Molecular docking and ADMET based study to identify potential phytochemical inhibitors for papain-like protease of SARS-CoV-2

The severe acute respiratory syndrome coronavirus 2 (SARS-CoV-2) is the causative pathogen for the novel COVID-19 disease. SARS-CoV-2 papain-like protease (PLpro) is responsible for viral replication and host innate immunity suppression. Thus, this study aimed to explore potential phytochemical inhibitors against this dual therapeutic target using virtual screening methods. Thirty-one phytochemicals with reported anti-SARS-CoV-1 PLpro activity were used to construct the phytochemical library along with two positive controls. Molecular docking using AutoDock 4.2 was employed to calculate binding affinity and inhibition constant of each compound within the S3/S4 binding pocket of SARS-CoV-2 PLpro. Based on the docking results, twelve compounds were subjected to non-covalent interaction analysis utilizing the Discovery Studio Visualizer software. Further, their physicochemical, pharmacokinetics and toxicity descriptors were evaluated using molinspiration and pkCSM web servers, respectively.
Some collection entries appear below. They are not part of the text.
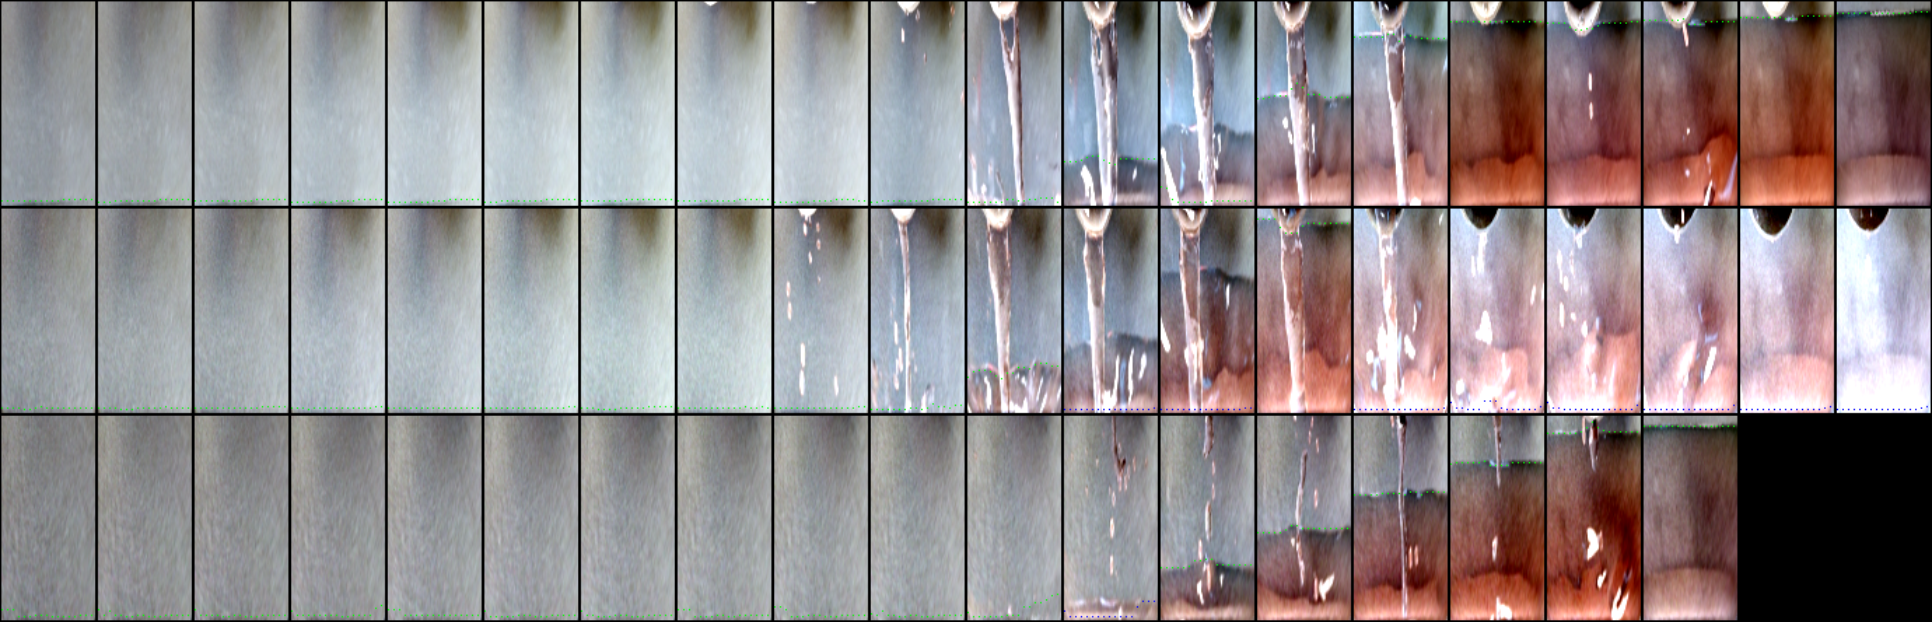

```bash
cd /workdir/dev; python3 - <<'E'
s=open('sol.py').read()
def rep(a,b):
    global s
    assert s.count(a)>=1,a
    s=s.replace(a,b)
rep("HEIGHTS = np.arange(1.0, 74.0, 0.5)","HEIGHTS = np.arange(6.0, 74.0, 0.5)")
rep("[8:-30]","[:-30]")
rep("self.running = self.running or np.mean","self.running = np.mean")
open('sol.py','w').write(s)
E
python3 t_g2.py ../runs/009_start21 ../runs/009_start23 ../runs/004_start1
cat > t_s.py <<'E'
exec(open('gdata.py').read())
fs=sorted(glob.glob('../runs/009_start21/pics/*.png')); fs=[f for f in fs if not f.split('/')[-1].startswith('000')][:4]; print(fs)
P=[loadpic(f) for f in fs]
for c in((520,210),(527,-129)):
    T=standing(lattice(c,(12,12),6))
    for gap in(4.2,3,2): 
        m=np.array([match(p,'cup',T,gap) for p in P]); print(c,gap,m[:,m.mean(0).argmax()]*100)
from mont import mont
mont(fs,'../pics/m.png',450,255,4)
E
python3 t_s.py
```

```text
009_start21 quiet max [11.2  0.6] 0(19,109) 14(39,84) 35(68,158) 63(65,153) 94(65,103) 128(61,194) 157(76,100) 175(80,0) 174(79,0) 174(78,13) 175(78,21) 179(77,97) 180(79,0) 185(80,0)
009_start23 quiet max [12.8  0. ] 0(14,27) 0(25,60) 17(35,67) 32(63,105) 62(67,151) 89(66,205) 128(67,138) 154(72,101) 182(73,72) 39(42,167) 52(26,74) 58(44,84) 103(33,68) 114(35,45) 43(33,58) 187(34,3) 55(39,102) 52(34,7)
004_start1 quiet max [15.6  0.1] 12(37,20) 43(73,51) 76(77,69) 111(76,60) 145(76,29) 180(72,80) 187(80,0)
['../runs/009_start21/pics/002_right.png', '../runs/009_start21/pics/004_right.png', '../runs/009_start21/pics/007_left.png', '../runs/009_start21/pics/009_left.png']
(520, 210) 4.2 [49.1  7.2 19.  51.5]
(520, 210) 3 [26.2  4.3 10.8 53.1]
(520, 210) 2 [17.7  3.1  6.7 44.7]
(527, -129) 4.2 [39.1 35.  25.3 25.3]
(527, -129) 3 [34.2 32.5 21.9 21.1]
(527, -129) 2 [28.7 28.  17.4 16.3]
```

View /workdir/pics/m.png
Hirsutenone from Alnus japonica and broussoflavan A from Broussonetia papyrifera, displayed the strongest binding affinity (-8.23 kcal/mol and -8.13 kcal/mol), lowest inhibition constant (920.39 nM and 1.1 μM) and highest ligand efficiency (0.34 and 0.26) among all phytochemicals towards the binding pocket of SARS-CoV-2 PLpro, demonstrating superiority to PLpro inhibitors, 3k and GRL0617 which were used as positive controls. Additionally, hirsutenone, broussoflavan A and broussochalcone A (from Broussonetia papyrifera) possessed favorable physicochemical properties for oral drug development, satisfying Lipinski’s and Veber’s rules. Furthermore, in silico pharmacokinetics and toxicity predictions revealed that the three aforementioned phytochemicals are water soluble, non-mutagenic, non-hepatotoxic and biologically safe. Hence these lead compounds might be exploited to accelerate the drug discovery process against the ongoing COVID-19 infection.